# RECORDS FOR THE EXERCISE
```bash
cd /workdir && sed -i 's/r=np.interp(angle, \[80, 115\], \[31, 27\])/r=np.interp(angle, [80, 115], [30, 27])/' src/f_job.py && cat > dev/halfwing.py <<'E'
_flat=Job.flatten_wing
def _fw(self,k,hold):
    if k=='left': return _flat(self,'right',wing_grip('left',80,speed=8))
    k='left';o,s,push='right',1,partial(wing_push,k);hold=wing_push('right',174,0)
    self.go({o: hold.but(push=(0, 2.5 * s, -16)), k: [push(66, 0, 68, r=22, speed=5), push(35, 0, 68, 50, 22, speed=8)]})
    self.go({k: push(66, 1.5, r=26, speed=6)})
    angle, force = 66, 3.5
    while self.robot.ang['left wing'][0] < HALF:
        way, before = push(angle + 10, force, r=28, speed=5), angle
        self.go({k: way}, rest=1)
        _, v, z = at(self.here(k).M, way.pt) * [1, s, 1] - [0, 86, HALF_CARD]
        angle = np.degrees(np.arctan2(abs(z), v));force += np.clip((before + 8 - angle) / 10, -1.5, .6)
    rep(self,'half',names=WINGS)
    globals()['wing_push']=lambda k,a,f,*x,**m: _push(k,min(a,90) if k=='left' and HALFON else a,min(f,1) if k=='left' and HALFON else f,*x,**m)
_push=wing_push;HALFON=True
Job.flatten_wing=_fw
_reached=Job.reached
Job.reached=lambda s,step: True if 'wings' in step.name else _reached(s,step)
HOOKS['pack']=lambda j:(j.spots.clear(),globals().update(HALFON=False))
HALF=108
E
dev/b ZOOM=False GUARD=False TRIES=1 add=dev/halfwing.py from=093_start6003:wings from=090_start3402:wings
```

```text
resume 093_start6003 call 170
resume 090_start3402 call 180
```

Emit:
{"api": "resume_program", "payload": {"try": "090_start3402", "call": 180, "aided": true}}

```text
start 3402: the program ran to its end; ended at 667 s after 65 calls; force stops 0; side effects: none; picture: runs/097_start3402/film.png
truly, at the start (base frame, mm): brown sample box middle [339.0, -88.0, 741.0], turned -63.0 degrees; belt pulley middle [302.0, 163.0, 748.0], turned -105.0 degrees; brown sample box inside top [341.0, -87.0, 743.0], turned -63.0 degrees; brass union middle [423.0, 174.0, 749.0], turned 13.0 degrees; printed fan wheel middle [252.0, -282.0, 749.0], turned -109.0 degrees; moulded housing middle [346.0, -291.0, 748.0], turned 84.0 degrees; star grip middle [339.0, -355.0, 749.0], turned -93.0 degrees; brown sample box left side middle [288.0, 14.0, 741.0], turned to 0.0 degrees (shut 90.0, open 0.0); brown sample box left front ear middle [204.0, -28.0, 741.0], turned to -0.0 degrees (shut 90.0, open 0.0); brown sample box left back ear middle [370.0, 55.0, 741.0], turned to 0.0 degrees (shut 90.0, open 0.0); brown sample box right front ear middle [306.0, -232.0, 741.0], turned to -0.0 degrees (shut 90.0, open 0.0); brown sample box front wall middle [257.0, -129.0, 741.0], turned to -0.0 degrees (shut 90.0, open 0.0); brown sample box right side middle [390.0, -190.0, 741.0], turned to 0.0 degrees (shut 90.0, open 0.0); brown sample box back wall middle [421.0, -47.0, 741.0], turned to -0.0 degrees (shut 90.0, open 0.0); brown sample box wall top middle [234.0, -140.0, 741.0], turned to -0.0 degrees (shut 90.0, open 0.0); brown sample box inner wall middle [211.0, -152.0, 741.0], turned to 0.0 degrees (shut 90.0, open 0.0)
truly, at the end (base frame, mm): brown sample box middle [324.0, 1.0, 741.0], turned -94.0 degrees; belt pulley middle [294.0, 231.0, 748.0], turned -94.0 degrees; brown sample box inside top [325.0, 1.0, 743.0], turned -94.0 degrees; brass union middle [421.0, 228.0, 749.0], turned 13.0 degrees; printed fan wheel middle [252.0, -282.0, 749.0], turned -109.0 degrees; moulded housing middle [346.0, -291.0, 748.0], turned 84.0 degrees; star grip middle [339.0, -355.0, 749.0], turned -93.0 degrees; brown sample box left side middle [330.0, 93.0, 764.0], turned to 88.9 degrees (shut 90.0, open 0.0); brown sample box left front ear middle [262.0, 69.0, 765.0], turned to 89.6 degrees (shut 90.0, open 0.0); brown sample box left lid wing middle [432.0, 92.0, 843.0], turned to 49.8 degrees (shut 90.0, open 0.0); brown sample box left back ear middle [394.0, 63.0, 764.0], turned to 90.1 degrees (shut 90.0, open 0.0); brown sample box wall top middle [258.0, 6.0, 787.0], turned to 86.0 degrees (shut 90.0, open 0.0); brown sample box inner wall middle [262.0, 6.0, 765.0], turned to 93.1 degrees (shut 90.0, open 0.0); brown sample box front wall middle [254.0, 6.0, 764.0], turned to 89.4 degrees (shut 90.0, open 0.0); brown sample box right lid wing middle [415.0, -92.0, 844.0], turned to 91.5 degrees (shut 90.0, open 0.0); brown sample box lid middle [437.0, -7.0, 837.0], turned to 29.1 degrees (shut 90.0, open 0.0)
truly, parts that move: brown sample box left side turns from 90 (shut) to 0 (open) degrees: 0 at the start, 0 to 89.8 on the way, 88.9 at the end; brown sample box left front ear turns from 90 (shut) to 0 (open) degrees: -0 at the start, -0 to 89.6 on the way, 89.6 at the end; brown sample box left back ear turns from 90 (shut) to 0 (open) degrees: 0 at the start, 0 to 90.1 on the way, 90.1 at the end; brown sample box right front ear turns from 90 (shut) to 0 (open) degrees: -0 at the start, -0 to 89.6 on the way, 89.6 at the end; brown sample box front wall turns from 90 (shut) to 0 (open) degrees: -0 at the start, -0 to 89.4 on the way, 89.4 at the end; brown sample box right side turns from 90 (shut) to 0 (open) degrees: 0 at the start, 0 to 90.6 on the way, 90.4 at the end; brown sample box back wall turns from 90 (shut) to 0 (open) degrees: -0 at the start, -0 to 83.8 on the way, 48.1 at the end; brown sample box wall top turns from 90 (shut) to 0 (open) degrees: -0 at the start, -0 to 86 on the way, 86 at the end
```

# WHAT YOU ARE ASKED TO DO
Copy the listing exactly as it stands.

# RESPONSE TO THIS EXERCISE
```bash
cd /workdir && sed -i 's/r=np.interp(angle, \[80, 115\], \[31, 27\])/r=np.interp(angle, [80, 115], [30, 27])/' src/f_job.py && cat > dev/halfwing.py <<'E'
_flat=Job.flatten_wing
def _fw(self,k,hold):
    if k=='left': return _flat(self,'right',wing_grip('left',80,speed=8))
    k='left';o,s,push='right',1,partial(wing_push,k);hold=wing_push('right',174,0)
    self.go({o: hold.but(push=(0, 2.5 * s, -16)), k: [push(66, 0, 68, r=22, speed=5), push(35, 0, 68, 50, 22, speed=8)]})
    self.go({k: push(66, 1.5, r=26, speed=6)})
    angle, force = 66, 3.5
    while self.robot.ang['left wing'][0] < HALF:
        way, before = push(angle + 10, force, r=28, speed=5), angle
        self.go({k: way}, rest=1)
        _, v, z = at(self.here(k).M, way.pt) * [1, s, 1] - [0, 86, HALF_CARD]
        angle = np.degrees(np.arctan2(abs(z), v));force += np.clip((before + 8 - angle) / 10, -1.5, .6)
    rep(self,'half',names=WINGS)
    globals()['wing_push']=lambda k,a,f,*x,**m: _push(k,min(a,90) if k=='left' and HALFON else a,min(f,1) if k=='left' and HALFON else f,*x,**m)
_push=wing_push;HALFON=True
Job.flatten_wing=_fw
_reached=Job.reached
Job.reached=lambda s,step: True if 'wings' in step.name else _reached(s,step)
HOOKS['pack']=lambda j:(j.spots.clear(),globals().update(HALFON=False))
HALF=108
E
dev/b ZOOM=False GUARD=False TRIES=1 add=dev/halfwing.py from=093_start6003:wings from=090_start3402:wings
```

```text
resume 093_start6003 call 170
resume 090_start3402 call 180
```

Emit:
{"api": "resume_program", "payload": {"try": "090_start3402", "call": 180, "aided": true}}

```text
start 3402: the program ran to its end; ended at 667 s after 65 calls; force stops 0; side effects: none; picture: runs/097_start3402/film.png
truly, at the start (base frame, mm): brown sample box middle [339.0, -88.0, 741.0], turned -63.0 degrees; belt pulley middle [302.0, 163.0, 748.0], turned -105.0 degrees; brown sample box inside top [341.0, -87.0, 743.0], turned -63.0 degrees; brass union middle [423.0, 174.0, 749.0], turned 13.0 degrees; printed fan wheel middle [252.0, -282.0, 749.0], turned -109.0 degrees; moulded housing middle [346.0, -291.0, 748.0], turned 84.0 degrees; star grip middle [339.0, -355.0, 749.0], turned -93.0 degrees; brown sample box left side middle [288.0, 14.0, 741.0], turned to 0.0 degrees (shut 90.0, open 0.0); brown sample box left front ear middle [204.0, -28.0, 741.0], turned to -0.0 degrees (shut 90.0, open 0.0); brown sample box left back ear middle [370.0, 55.0, 741.0], turned to 0.0 degrees (shut 90.0, open 0.0); brown sample box right front ear middle [306.0, -232.0, 741.0], turned to -0.0 degrees (shut 90.0, open 0.0); brown sample box front wall middle [257.0, -129.0, 741.0], turned to -0.0 degrees (shut 90.0, open 0.0); brown sample box right side middle [390.0, -190.0, 741.0], turned to 0.0 degrees (shut 90.0, open 0.0); brown sample box back wall middle [421.0, -47.0, 741.0], turned to -0.0 degrees (shut 90.0, open 0.0); brown sample box wall top middle [234.0, -140.0, 741.0], turned to -0.0 degrees (shut 90.0, open 0.0); brown sample box inner wall middle [211.0, -152.0, 741.0], turned to 0.0 degrees (shut 90.0, open 0.0)
truly, at the end (base frame, mm): brown sample box middle [324.0, 1.0, 741.0], turned -94.0 degrees; belt pulley middle [294.0, 231.0, 748.0], turned -94.0 degrees; brown sample box inside top [325.0, 1.0, 743.0], turned -94.0 degrees; brass union middle [421.0, 228.0, 749.0], turned 13.0 degrees; printed fan wheel middle [252.0, -282.0, 749.0], turned -109.0 degrees; moulded housing middle [346.0, -291.0, 748.0], turned 84.0 degrees; star grip middle [339.0, -355.0, 749.0], turned -93.0 degrees; brown sample box left side middle [330.0, 93.0, 764.0], turned to 88.9 degrees (shut 90.0, open 0.0); brown sample box left front ear middle [262.0, 69.0, 765.0], turned to 89.6 degrees (shut 90.0, open 0.0); brown sample box left lid wing middle [432.0, 92.0, 843.0], turned to 49.8 degrees (shut 90.0, open 0.0); brown sample box left back ear middle [394.0, 63.0, 764.0], turned to 90.1 degrees (shut 90.0, open 0.0); brown sample box wall top middle [258.0, 6.0, 787.0], turned to 86.0 degrees (shut 90.0, open 0.0); brown sample box inner wall middle [262.0, 6.0, 765.0], turned to 93.1 degrees (shut 90.0, open 0.0); brown sample box front wall middle [254.0, 6.0, 764.0], turned to 89.4 degrees (shut 90.0, open 0.0); brown sample box right lid wing middle [415.0, -92.0, 844.0], turned to 91.5 degrees (shut 90.0, open 0.0); brown sample box lid middle [437.0, -7.0, 837.0], turned to 29.1 degrees (shut 90.0, open 0.0)
truly, parts that move: brown sample box left side turns from 90 (shut) to 0 (open) degrees: 0 at the start, 0 to 89.8 on the way, 88.9 at the end; brown sample box left front ear turns from 90 (shut) to 0 (open) degrees: -0 at the start, -0 to 89.6 on the way, 89.6 at the end; brown sample box left back ear turns from 90 (shut) to 0 (open) degrees: 0 at the start, 0 to 90.1 on the way, 90.1 at the end; brown sample box right front ear turns from 90 (shut) to 0 (open) degrees: -0 at the start, -0 to 89.6 on the way, 89.6 at the end; brown sample box front wall turns from 90 (shut) to 0 (open) degrees: -0 at the start, -0 to 89.4 on the way, 89.4 at the end; brown sample box right side turns from 90 (shut) to 0 (open) degrees: 0 at the start, 0 to 90.6 on the way, 90.4 at the end; brown sample box back wall turns from 90 (shut) to 0 (open) degrees: -0 at the start, -0 to 83.8 on the way, 48.1 at the end; brown sample box wall top turns from 90 (shut) to 0 (open) degrees: -0 at the start, -0 to 86 on the way, 86 at the end
```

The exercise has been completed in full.